Even if she’s technically the one who dumped him.
There was a solid three seconds where nobody said anything.
Kaelyn smoothed her hair like she’d just been caught fixing her jacket instead of… whatever that was.
“Oh,” she said brightly. “Hi.”
Behind her, Cavanagh looked like he’d rather be eaten by the forest.
Teddy slowly lowered the branch he was holding.
“Well,” he said.
Another pause.
“Good to see everyone staying focused on the search effort.”
Kaelyn rolled her eyes.
“It was just a break.”
Sure.
Because nothing says community volunteer effort like sneaking off into the bushes during an active missing-person search.
Teddy and I backed away at the exact same speed.
And the moment we were far enough down the trail that they couldn’t hear us anymore, I muttered:
“That might actually be the worst discovery we make all day.”
Honestly?
At that point I kind of hoped it was.
Search Day Fadeout
By late afternoon the search teams started drifting back to base camp.
You could feel the moment the energy shifted.
In the morning everyone had been moving fast. Talking loudly. Calling Jemma’s name like the forest might suddenly answer back.
Now people just walked.
Boots muddy. Faces tired. Voices low.
The tables near the trailhead had turned into a kind of unofficial debrief zone.

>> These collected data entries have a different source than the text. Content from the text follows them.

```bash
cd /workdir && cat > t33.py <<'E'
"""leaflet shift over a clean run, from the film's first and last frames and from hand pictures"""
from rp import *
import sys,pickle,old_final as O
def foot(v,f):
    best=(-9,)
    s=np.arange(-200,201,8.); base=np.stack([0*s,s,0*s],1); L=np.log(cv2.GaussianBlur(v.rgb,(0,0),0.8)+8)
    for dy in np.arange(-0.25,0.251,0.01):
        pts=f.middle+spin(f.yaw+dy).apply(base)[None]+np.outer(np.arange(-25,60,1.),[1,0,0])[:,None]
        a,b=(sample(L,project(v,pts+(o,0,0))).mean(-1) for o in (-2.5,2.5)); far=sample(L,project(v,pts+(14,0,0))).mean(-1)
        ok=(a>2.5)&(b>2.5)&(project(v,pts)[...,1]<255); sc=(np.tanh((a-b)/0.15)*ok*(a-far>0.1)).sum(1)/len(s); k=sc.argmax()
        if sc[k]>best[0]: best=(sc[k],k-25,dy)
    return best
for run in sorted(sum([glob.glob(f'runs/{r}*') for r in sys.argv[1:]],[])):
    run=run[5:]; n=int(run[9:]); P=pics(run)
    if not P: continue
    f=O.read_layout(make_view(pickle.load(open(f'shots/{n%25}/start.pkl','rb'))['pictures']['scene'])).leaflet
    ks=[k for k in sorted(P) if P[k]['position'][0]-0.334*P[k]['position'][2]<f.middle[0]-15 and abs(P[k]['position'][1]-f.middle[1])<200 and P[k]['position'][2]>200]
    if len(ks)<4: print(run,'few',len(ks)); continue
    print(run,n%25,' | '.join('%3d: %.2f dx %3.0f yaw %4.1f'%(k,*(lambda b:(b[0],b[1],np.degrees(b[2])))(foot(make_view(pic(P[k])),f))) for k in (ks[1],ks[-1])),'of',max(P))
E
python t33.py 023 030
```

Volunteers checked in with officers, handing over maps and quietly reporting what they had—or hadn’t—seen.
Mostly hadn’t.
No sign of Jemma.
No trail that suddenly explained anything.
Just trees.
I spotted Candy hovering near the command table.
Steve Dillon was there too with his dad, listening while someone from another team described the section they’d covered.
And Candy was doing that thing she does.
Head tilted. Big sympathetic eyes. Nodding at everything he said like he was solving the mystery of the universe.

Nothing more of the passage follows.